En même temps, (re)former un seul et même Etat avec la Géorgie est simplement impossible. Les Abkhazes ont tendance à « cultiver » le souvenir de la guerre et les maux du passé (ils conservent par exemple les vestiges d’un bâtiment de l’époque soviétique sur une place de Soukhoumi). Les Géorgiens, quant à eux, accusent les Abkhazes d’avoir procédé à un nettoyage ethnique et massacré des habitants mingréliens de Soukhoumi. Il est très difficile de trouver un terrain d’entente. Le seul qui en constitue un : le pont au-dessus de la rivière Inguri qui sert de frontière entre les deux camps.
La perte du Donbass, autre régime de facto, est-elle définitive ?
Le cas de l’Abkhazie est comme un laboratoire d’expériences de relations extrêmement difficiles, entre autorités de jure et de facto, et leurs échecs subséquents. La haine chronique entre les deux peuples y a empêché une mise en œuvre fructueuse de mécanismes « post-conflit ».
Aujourd’hui, il reste à savoir si le scénario abkhaze pourrait se reproduire dans le contexte de l’Ukraine. Les supposées Républiques populaires de Donetsk et de Louhansk finiront-elles par être désintégrées par le gouvernement de Kiev ? Il est important de noter que l’Ukraine a déjà mis en œuvre une série de mesures pour la « dé-communisation » du pays et la lustration de responsables publics ayant travaillé dans l’administration de Viktor Yanukovych.

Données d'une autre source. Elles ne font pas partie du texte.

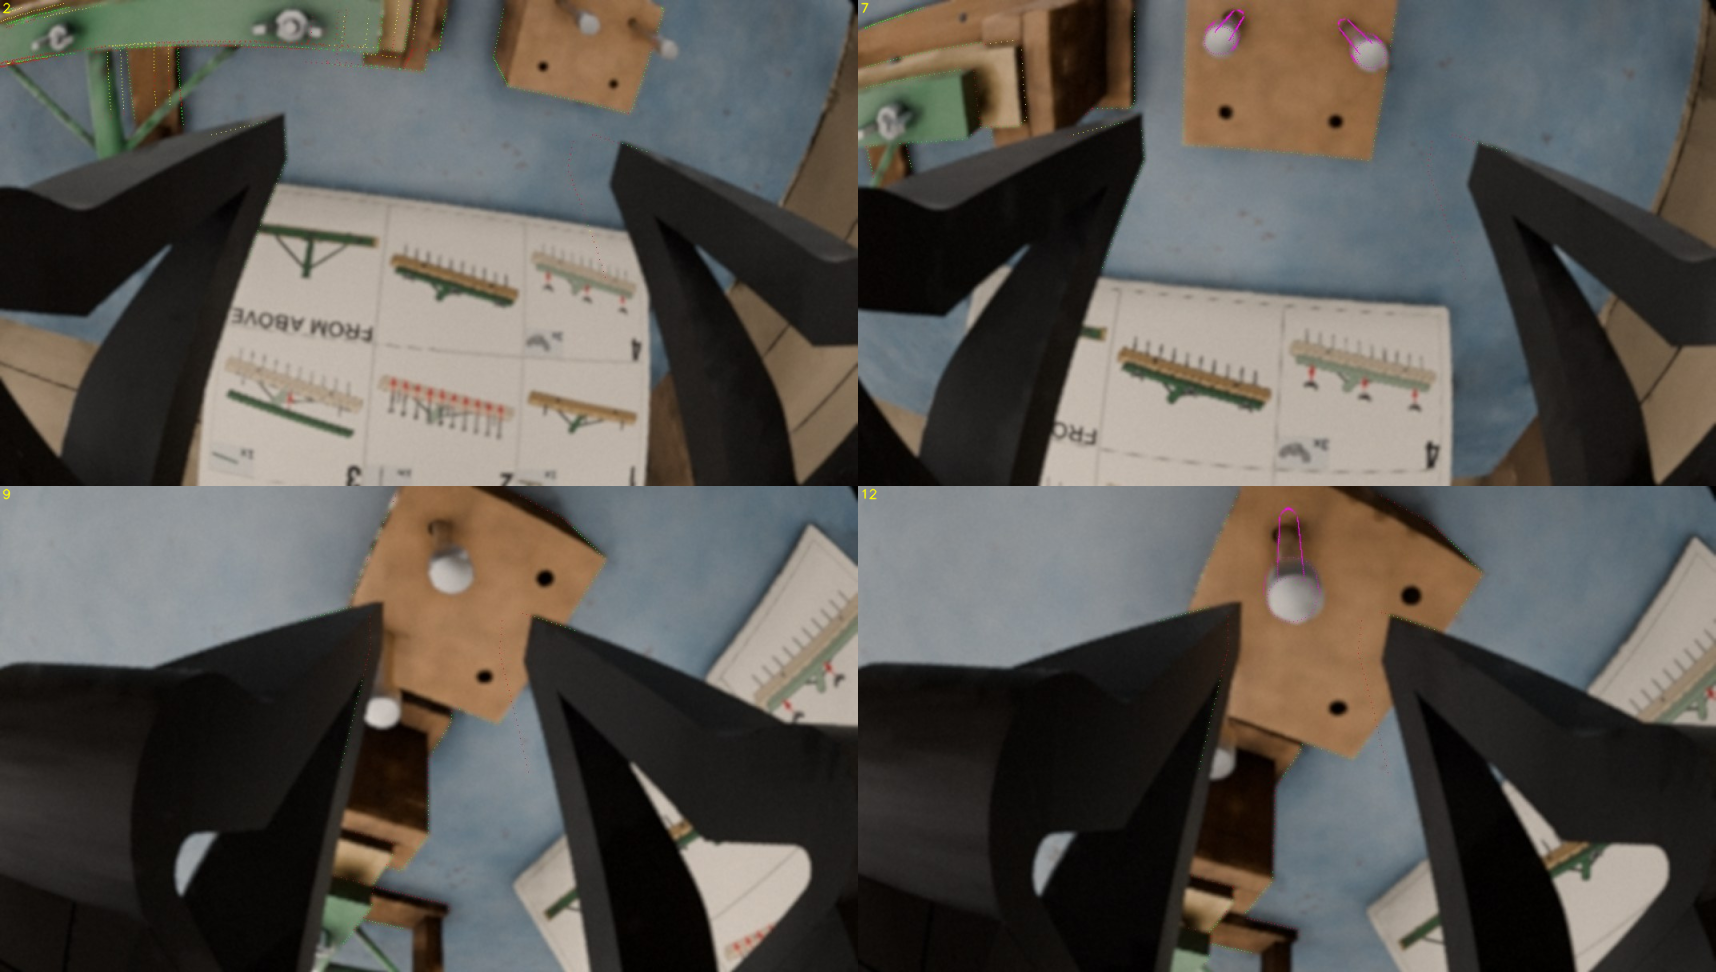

Ainsi, le gouvernement de Kiev doit forger sa politique très attentivement afin de trouver une solution au problème que pose l’est du pays. Le déploiement de moyens diplomatiques et militaires est nécessaire mais il est très important aussi de veiller à ne pas rompre les liens entre les habitants du Donbass et le reste de la population ukrainienne. Le président Petro Poroshenko et son premier ministre, Arseniy Petrovych Yatsenyuk, sont très clairs à ce sujet. Ils ont fait preuve d’une volonté de punir les responsables de crimes commis lors des manifestations de Maidan à Kiev et pendant le conflit au Donbass (notamment en invitant la CPI). Ces efforts devraient s’accompagner d’une politique de réintégration. La justice transitionnelle et les outils qu’elle propose en matière de réformes institutionnelles et de réconciliation sociale constituent un bon moyen d’atteindre les objectifs de base de l’Ukraine.